I found his approach convincing. I liked its modesty of aim, and the practicality of the individual recommendations. If Northern depositors had known they would get their money back under a protection scheme there might not have been such a run on the bank. If Northern had been able to get more cash from the Bank of England against proper security to protect taxpayers, the bank would have found it easier to pay off those depositors who did want to get out.

Those who want more aggressive regulation have to answer some difficult questions. Let us take this area of mortgage regulation. What would the government have done if their new mortgage regulator had had real teeth in the boom phase? Would they have watched whilst person after person was told they could not borrow money because they were not rich enough? Would they have been happy to see a queue of disappointed mortgage applicants told they could not get a mortgage against the stated price of the house, but only against say 80% of the stated value? Yet that is the type of action the Mortgage Regulators would have to have taken a couple of years ago to prevent the negative equity and the repossessions of today. The regulator would have to be both wiser about the state of the cycle and more powerful than the banks making the loans. He or she would also need protection against judicial review and legal challenge, as they would effectively be running the mortgage banks for them.They would be preventing banks from lending money when they wanted to on the terms they wished to offer.

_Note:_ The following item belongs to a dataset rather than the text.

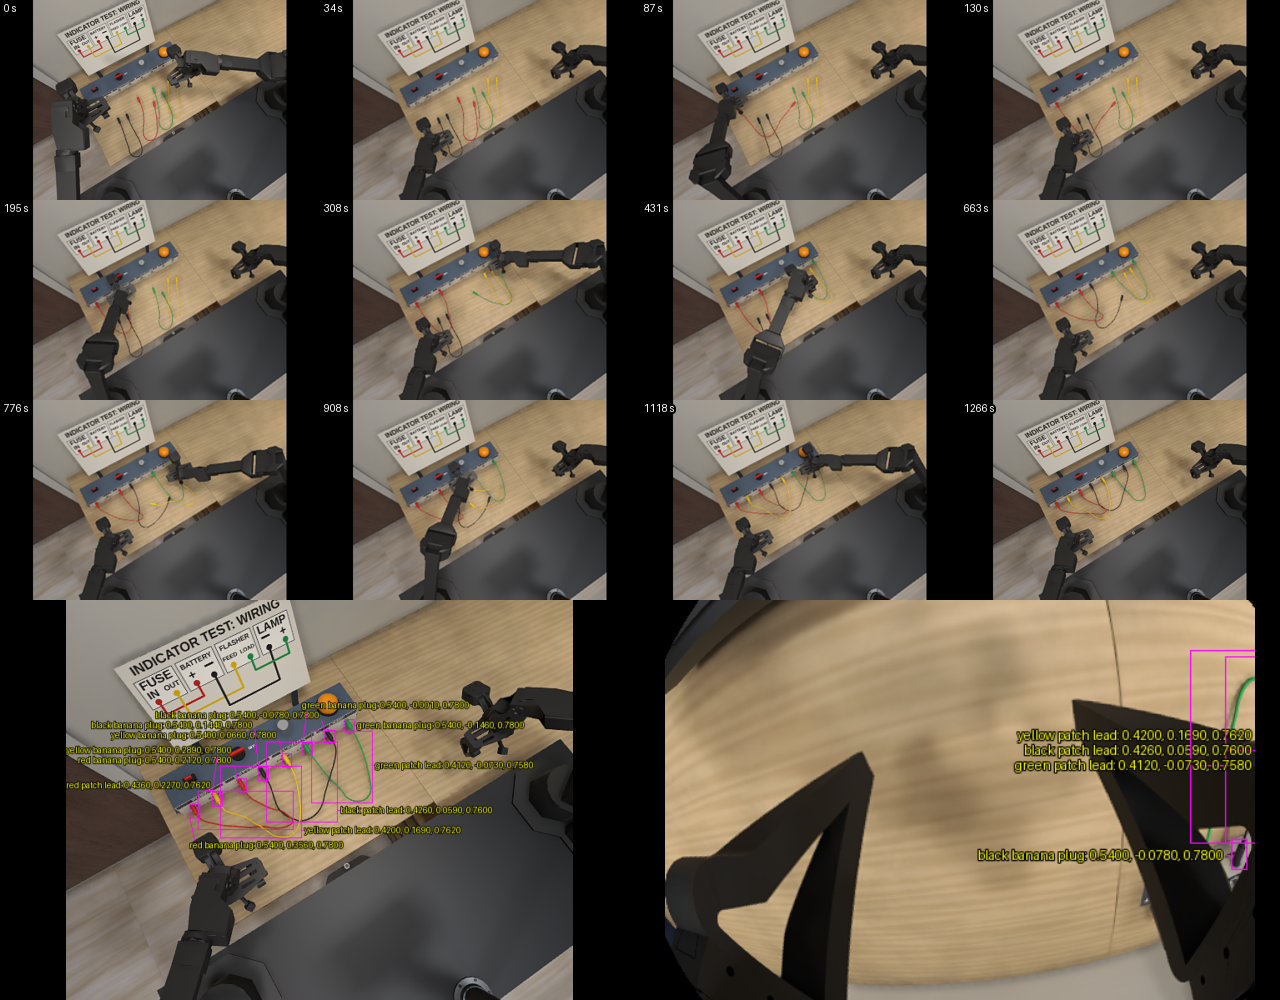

It simply is not practical in a fast moving global market to find regulators who are that good and to allow them to make all those calls. The 236 regulators of Fannie and Freddie and the Regulators of Northern could not have prevented the respective collapses. Employing more of them, or tightening the rules, will not prevent a future problem. All the time we have boom and bust Central banking and boom and bust government spending and deficits, there will cycles that are beyond the powers of the regulators to fix. So let’s this time stop the humbug about how we “have learned the lessons” and will put in “regulation to fix it”. As the two commentators implied last night, the authorities are unlikely to have learned the lessons. Indeed, they are sending exactly the opposite signal. The message going out on both sides of the Atlantic is that private sector banks can make money in good times by lending lots, and can let the public sector pick up the bills when things go wrong in the bad times.